News / Opinion / Columns

Donnelly: Utility must make reliability, affordability priorities

By Ann Donnelly
Published: April 6, 2024, 6:01am

January’s cold storm brought an historic peak electricity demand for Clark Public Utilities. The system needed some 200 megawatts more than the planned-for peak requirement, roughly a 20 percent shortfall. Covering the need in the short-term electricity market was expensive. Out-of-region supplies were limited and buyer competition was fierce.

Even as customers conserved and Clark Public Utilities did its best, the service territory experienced some interruptions. The capacity shortfall netted the utility $26 million in unbudgeted expenditures that ultimately contributed to a recent 14 percent rate increase under the utility’s cost-based tariff system.

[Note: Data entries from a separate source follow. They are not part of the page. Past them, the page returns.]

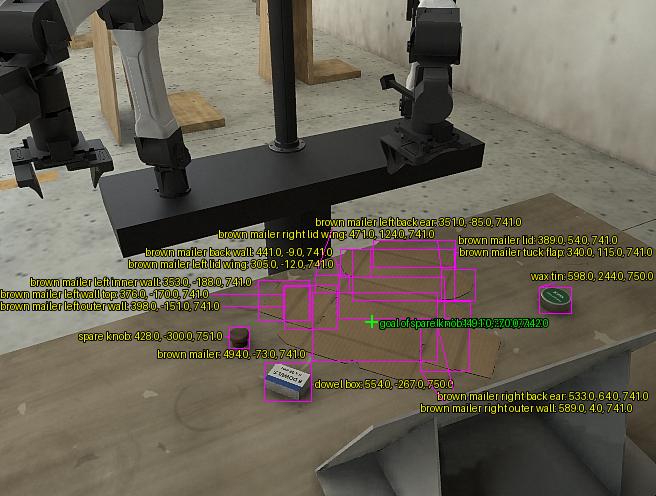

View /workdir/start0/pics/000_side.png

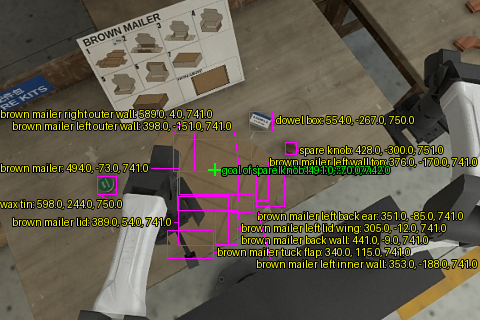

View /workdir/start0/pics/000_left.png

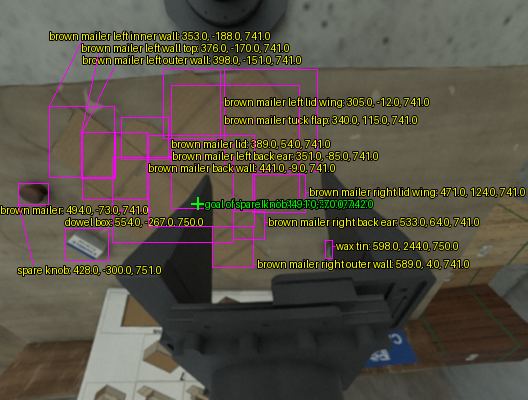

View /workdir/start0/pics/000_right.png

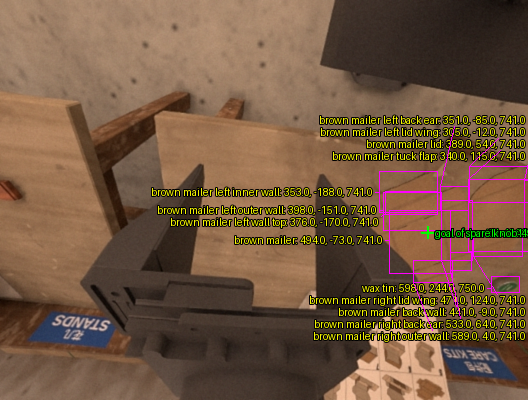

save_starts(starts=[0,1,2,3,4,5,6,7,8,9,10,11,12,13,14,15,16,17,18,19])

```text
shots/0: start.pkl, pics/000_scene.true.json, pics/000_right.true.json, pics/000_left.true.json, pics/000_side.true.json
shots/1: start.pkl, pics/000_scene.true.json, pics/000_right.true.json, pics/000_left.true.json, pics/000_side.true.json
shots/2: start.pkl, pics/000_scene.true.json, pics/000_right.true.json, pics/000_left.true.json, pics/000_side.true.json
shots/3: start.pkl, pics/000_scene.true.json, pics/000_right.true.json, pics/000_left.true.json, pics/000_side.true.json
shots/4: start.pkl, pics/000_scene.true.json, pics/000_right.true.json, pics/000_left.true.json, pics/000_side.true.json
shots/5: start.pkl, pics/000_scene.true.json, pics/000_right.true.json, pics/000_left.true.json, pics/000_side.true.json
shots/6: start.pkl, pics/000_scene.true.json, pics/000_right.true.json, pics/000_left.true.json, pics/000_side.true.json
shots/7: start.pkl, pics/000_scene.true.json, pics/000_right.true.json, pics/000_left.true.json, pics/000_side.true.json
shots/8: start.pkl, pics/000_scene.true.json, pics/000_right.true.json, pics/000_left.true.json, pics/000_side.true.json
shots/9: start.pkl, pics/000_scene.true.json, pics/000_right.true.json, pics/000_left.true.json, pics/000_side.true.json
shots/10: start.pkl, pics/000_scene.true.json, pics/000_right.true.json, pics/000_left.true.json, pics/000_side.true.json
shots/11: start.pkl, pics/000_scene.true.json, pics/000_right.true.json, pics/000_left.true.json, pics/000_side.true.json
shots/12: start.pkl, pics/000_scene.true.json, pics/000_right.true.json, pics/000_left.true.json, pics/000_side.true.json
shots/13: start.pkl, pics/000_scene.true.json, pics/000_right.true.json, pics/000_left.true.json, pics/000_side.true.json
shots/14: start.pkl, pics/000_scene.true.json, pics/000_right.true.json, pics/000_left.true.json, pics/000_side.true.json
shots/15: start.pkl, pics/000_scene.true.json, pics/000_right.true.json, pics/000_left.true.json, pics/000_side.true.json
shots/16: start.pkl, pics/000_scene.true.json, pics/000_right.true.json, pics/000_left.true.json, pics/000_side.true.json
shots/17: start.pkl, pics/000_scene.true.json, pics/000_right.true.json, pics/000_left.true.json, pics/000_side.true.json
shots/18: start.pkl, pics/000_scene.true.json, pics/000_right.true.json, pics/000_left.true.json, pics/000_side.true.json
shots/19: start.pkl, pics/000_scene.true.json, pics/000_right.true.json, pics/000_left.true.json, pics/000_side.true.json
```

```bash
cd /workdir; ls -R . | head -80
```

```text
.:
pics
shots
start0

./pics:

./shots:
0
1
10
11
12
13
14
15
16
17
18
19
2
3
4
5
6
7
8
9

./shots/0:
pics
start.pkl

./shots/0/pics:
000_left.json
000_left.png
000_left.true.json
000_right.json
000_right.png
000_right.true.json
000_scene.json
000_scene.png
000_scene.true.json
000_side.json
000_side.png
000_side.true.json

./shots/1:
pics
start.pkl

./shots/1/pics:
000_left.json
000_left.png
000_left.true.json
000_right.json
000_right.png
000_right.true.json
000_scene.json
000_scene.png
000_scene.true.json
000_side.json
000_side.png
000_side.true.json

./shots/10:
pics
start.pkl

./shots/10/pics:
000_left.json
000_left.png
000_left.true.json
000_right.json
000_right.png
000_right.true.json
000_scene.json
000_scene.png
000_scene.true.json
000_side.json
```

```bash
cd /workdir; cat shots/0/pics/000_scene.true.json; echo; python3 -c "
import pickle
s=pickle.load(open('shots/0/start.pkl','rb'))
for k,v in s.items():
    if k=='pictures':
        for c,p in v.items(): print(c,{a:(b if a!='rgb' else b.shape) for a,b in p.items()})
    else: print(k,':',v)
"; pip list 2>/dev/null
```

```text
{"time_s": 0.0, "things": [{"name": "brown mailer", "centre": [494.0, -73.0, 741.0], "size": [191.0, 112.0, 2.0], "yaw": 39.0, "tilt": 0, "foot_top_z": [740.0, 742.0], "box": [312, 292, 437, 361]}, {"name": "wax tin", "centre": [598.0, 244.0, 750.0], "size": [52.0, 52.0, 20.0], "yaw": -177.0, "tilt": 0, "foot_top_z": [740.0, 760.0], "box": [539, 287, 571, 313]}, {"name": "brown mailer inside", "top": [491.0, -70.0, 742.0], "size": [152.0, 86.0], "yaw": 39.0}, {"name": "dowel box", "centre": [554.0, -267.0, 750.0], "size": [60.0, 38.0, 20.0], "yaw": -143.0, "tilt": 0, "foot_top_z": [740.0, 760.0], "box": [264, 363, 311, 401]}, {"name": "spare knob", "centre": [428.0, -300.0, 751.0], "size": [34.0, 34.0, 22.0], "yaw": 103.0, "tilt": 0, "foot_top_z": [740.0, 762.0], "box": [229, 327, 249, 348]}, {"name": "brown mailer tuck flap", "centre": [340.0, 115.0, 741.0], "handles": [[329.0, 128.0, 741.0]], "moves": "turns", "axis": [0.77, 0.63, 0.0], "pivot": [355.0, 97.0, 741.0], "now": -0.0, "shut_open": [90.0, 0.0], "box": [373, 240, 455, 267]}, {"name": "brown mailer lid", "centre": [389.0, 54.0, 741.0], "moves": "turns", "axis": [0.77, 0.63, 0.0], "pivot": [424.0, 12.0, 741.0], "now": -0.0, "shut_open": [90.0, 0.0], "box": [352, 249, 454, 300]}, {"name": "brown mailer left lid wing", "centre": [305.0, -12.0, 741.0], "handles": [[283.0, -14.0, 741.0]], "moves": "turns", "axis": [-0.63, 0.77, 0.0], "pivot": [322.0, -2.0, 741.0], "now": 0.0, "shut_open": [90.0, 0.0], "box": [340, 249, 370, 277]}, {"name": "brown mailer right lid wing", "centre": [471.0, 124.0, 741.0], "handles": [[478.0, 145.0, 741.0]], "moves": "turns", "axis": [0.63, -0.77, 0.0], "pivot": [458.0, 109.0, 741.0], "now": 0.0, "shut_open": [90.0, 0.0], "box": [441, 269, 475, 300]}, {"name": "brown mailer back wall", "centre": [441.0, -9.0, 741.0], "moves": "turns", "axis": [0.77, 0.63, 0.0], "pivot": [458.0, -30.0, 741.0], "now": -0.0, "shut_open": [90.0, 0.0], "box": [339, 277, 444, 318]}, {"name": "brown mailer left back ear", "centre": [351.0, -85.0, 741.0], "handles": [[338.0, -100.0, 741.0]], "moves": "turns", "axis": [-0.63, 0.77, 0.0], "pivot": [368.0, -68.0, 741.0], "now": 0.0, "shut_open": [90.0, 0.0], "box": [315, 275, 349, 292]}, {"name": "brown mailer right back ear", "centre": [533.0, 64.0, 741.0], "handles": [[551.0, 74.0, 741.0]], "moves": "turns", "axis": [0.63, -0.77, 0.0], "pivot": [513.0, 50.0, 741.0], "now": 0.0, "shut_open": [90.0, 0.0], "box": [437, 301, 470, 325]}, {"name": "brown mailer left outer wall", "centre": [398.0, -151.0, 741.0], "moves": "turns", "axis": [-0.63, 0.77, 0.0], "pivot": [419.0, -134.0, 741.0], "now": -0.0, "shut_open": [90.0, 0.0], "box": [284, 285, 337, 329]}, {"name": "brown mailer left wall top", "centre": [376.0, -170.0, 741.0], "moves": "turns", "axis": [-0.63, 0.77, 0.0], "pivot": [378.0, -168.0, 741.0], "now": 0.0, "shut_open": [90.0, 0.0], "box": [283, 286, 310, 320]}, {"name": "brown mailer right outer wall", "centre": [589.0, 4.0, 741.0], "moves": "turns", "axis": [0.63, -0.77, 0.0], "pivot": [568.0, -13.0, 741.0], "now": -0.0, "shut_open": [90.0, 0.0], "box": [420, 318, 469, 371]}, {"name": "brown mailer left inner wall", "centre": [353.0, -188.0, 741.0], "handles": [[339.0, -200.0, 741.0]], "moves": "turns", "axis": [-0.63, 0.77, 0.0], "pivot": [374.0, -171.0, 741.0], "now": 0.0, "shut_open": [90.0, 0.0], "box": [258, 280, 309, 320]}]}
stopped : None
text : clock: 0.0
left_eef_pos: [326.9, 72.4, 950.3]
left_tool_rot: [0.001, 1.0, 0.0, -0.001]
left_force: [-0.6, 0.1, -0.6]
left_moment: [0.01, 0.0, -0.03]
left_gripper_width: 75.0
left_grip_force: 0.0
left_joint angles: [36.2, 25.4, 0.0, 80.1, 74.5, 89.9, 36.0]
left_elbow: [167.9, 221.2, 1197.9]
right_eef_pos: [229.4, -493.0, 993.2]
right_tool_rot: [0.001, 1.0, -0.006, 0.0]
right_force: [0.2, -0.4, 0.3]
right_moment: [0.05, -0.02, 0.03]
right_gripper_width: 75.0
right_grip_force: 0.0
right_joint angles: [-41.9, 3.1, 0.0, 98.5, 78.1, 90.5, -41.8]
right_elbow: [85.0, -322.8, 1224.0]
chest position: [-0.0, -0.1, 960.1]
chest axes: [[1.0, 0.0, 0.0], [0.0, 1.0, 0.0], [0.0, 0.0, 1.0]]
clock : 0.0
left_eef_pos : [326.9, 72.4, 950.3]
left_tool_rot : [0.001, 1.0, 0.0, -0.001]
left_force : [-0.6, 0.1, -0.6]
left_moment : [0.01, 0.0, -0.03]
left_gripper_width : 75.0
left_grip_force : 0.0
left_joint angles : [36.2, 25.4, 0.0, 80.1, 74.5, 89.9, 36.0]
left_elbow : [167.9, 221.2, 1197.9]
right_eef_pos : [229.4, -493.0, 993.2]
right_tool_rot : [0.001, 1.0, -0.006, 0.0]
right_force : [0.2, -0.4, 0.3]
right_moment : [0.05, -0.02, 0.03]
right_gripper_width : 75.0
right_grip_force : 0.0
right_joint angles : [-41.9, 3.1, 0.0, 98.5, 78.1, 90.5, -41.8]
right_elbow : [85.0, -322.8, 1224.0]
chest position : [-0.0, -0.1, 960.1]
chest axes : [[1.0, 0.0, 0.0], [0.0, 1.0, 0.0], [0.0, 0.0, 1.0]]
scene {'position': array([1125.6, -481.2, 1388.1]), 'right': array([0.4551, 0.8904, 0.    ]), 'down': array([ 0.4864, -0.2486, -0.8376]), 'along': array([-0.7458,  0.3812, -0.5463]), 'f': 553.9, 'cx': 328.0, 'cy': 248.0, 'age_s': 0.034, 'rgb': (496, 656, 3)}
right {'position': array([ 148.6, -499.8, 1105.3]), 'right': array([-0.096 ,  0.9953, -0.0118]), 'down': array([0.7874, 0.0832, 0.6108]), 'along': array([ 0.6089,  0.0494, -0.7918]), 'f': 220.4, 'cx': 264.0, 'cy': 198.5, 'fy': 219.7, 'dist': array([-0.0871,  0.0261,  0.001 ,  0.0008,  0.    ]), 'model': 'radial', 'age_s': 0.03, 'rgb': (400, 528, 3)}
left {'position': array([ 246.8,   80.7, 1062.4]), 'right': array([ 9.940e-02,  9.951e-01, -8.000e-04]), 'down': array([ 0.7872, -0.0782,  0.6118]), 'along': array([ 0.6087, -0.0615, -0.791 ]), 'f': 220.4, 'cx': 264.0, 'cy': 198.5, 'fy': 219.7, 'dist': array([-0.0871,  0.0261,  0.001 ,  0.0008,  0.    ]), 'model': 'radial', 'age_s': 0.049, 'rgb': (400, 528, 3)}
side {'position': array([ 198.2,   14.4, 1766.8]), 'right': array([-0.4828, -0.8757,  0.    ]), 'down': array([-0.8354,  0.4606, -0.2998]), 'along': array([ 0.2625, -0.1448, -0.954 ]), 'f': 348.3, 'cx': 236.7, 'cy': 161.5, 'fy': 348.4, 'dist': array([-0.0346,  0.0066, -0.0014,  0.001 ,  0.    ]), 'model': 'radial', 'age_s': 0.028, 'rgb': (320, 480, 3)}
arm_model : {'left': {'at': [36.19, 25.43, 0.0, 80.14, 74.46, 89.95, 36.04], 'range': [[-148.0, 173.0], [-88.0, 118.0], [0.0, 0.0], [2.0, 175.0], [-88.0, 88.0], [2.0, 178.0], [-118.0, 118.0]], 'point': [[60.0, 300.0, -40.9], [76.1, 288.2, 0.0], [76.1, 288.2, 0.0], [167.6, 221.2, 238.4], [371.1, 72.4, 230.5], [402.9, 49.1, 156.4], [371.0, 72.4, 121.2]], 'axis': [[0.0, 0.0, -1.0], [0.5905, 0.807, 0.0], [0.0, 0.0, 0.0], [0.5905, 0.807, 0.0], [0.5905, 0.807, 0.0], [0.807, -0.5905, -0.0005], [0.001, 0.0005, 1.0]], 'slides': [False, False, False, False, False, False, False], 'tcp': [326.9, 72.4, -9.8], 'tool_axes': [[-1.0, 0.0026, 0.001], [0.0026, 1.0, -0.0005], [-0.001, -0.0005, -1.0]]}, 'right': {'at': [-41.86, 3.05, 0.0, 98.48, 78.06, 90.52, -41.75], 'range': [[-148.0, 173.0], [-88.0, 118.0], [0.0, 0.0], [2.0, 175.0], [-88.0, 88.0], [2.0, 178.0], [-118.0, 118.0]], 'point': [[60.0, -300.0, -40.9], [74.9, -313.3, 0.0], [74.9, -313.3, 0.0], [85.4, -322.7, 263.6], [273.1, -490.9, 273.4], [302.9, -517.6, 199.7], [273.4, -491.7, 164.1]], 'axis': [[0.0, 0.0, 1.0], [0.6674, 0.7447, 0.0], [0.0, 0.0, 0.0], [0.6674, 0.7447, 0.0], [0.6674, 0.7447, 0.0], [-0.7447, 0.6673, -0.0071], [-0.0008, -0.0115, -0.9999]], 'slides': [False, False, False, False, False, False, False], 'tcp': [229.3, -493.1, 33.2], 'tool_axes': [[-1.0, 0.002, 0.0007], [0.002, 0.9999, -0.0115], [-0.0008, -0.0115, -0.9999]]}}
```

Such dependence on the short-term energy market risks spiking costs and declining reliability. Those risks did not originate with Clark Public Utilities, but with prevailing state laws.

As attendees learned at a Clark Public Utilities presentation on Feb. 26, the Energy Independence Act (2007), the Clean Energy Transformation Act (2019) and the Climate Commitment Act (2021) construct mandates for resource planning. Under Clean Energy Transformation Act, mandatory targets are set for 2030 when utilities must be greenhouse gas neutral, and for 2045 when 100 percent of generation must come from renewable or zero-carbon resources.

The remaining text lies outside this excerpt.